Studio album by Ricardo Arjona
- Released: December 6, 2005
- Recorded: 2005 Veracruz, Mexico (Cabanna Studios) Los Angeles, California (Capitol Studios, Conway Studios) Monterrey, Mexico (El Cielo) Miami, Florida (Hit factory Criteria, Jet Wash Studios, macondo Studios, Outline Studios, Red Door Studios, The Tiki Room, Swanky Groove Studios) Mexico City (Jocoteco Studios) Nashville, Tennessee (Sound Kitchen)
- Genres: Latin pop; rock; alternative rock;
- Length: 50:31
- Label: Sony BMG Norte
- Producers: Ricardo Arjona; Tommy Torres; Carlos Cabral "Junior"; Fernando Otero; Juan Vicente Zambrano;

Ricardo Arjona chronology
| Solo (2004) | Adentro (2005) | Quién Dijo Ayer (2007) |

Singles from Adentro
- "Acompañame A Estar Solo" Released: October 17, 2005; "Mojado" Released: November 17, 2005; "Pingüinos En La Cama" Released: 2006; "A Ti" Released: 2006; "De Vez En Mes" Released: 2006;

= Adentro =

Adentro (Inside) is the tenth studio album by Guatemalan singer-songwriter Ricardo Arjona, released on December 6, 2005, by Sony Music Entertainment. Recorded in the United States and Mexico, the album was produced by Arjona himself, as well as Dan Warner and Lee Levin (under their stage name Los Gringos), Puerto Rican singer-songwriter Tommy Torres, and long-time collaborator Carlos Cabral Jr. The album marks the first collaboration between Arjona and Cabral, who would subsequently become a regular contributor in following albums by the singer.

Arjona experimented with prominent Latin sounds for Adentro, such as Mexican and Tejano music on "Mojado", as well as some Colombian and bachata elements on "Adiós Melancolía". Adentro was named "Arjona's most personal album", and his performance style was classified as "confident", with a "relevant-as-ever lyricism". It was named best Latin Pop Album for 2007 at the 49th Grammy Awards in Los Angeles.

Adentro became Arjona's fifth consecutive album to reach the top ten on the US Billboard Top Latin Albums chart, peaking at number three. On the Latin Pop Albums chart, it attained a peak of number two. Adentro was certified two times Platinum in Mexico, five times Platinum in Argentina and two times Platinum (Latin) in the United States. As of February 2006, the album has sold more than one million copies worldwide.
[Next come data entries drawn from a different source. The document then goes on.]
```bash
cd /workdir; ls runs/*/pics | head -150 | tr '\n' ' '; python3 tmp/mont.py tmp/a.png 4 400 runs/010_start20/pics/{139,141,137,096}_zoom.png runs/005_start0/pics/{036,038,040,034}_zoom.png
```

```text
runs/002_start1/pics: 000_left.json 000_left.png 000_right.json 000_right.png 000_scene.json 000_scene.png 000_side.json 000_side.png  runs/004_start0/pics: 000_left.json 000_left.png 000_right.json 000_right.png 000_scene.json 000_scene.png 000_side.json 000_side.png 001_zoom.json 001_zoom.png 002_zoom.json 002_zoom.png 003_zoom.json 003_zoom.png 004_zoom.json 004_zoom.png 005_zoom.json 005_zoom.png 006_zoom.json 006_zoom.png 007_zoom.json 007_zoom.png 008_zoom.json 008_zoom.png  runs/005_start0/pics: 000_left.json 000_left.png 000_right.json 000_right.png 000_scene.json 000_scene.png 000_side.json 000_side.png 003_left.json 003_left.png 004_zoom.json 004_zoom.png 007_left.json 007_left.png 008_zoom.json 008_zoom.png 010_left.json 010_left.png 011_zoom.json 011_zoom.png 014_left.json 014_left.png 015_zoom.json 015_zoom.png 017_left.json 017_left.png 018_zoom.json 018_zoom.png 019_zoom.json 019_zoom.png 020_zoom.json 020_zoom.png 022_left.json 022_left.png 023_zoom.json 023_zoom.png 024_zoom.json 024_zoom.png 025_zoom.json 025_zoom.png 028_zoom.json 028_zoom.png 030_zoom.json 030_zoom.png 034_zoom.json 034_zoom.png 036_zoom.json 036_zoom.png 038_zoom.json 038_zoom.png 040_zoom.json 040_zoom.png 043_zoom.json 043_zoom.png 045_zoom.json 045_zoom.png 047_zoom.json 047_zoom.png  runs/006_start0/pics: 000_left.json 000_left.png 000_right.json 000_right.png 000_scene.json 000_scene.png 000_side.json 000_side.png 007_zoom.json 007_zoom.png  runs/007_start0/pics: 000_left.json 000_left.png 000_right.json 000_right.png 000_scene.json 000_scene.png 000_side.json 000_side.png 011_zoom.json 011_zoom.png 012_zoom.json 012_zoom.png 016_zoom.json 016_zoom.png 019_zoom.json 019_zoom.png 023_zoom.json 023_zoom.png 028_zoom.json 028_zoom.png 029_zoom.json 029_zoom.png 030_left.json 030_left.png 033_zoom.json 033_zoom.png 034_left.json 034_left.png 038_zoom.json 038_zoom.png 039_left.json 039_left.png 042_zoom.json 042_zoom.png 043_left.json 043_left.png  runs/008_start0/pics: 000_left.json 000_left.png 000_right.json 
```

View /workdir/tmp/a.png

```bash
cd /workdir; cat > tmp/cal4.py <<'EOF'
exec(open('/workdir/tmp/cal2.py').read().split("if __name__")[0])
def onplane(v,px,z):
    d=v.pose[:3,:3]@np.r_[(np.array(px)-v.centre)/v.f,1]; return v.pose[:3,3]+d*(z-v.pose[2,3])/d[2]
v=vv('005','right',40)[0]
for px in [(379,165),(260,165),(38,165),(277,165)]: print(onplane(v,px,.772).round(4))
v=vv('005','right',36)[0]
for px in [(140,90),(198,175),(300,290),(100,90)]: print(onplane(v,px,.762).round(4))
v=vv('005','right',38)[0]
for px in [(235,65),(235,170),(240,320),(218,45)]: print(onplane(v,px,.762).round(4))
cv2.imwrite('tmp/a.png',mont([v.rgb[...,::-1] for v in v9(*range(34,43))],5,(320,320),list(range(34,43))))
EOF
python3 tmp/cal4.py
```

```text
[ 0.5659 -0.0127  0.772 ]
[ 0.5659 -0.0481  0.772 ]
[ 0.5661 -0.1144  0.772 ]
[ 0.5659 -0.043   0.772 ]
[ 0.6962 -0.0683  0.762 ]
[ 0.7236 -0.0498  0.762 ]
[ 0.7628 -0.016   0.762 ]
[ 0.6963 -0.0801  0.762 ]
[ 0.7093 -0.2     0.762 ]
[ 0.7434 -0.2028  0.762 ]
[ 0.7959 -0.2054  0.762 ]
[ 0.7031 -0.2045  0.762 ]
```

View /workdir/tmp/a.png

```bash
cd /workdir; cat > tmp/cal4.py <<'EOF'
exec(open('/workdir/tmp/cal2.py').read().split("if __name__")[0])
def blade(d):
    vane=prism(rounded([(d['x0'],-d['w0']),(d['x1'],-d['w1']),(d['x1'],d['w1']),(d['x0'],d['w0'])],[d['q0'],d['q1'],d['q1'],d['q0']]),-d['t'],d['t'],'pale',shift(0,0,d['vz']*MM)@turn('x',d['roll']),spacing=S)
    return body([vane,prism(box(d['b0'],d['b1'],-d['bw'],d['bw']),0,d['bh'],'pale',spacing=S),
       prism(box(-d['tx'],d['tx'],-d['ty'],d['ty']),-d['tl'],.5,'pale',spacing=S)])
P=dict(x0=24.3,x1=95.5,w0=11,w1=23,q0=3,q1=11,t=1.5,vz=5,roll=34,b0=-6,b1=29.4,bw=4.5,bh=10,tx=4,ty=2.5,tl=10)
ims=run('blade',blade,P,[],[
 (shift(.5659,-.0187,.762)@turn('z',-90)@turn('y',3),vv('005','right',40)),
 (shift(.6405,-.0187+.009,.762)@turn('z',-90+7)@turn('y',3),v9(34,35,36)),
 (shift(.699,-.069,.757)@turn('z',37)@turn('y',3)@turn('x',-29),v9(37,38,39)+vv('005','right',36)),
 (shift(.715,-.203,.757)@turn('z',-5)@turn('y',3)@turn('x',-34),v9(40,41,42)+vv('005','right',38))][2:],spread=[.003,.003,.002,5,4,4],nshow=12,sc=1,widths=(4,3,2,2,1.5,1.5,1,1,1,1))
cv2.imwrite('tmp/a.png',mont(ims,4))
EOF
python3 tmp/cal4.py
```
Five singles were released from the album. American lead single, "Acompañame A Estar Solo", became Arjona's fifth number-one single on the US Billboard Latin Pop Songs chart, and reached number seven on the Latin Songs chart. Mexican lead single "Mojado", featuring Mexican band Intocable, became a moderate success, as well as second American single "Pingüinos En La Cama", which single version features Spanish singer Chenoa. "A Ti" followed as the fourth single, peaking at number three on the Latin Pop Songs chart. "De Vez En Mes" was released as the fifth and final single from the album. To promote the album, Arjona embarked on a world tour, the Adentro Tour.

==Recording and composition==
This was the first time Arjona collaborated with Tommy Torres. In an interview with Billboard magazine, the singer commented that he first "tested" Torres by sending him the "hookiest and darkest tracks" on the album, "Acompañame A Estar Solo" and "Iluso". Torres said that he "went all out on the first demo, hiring a full band that included a string orchestra", which grabbed the attention of Arjona. Arjona further commented that Adentro was "a very representative and tremendously complete album," adding that "having different producers made it rich in possibilities."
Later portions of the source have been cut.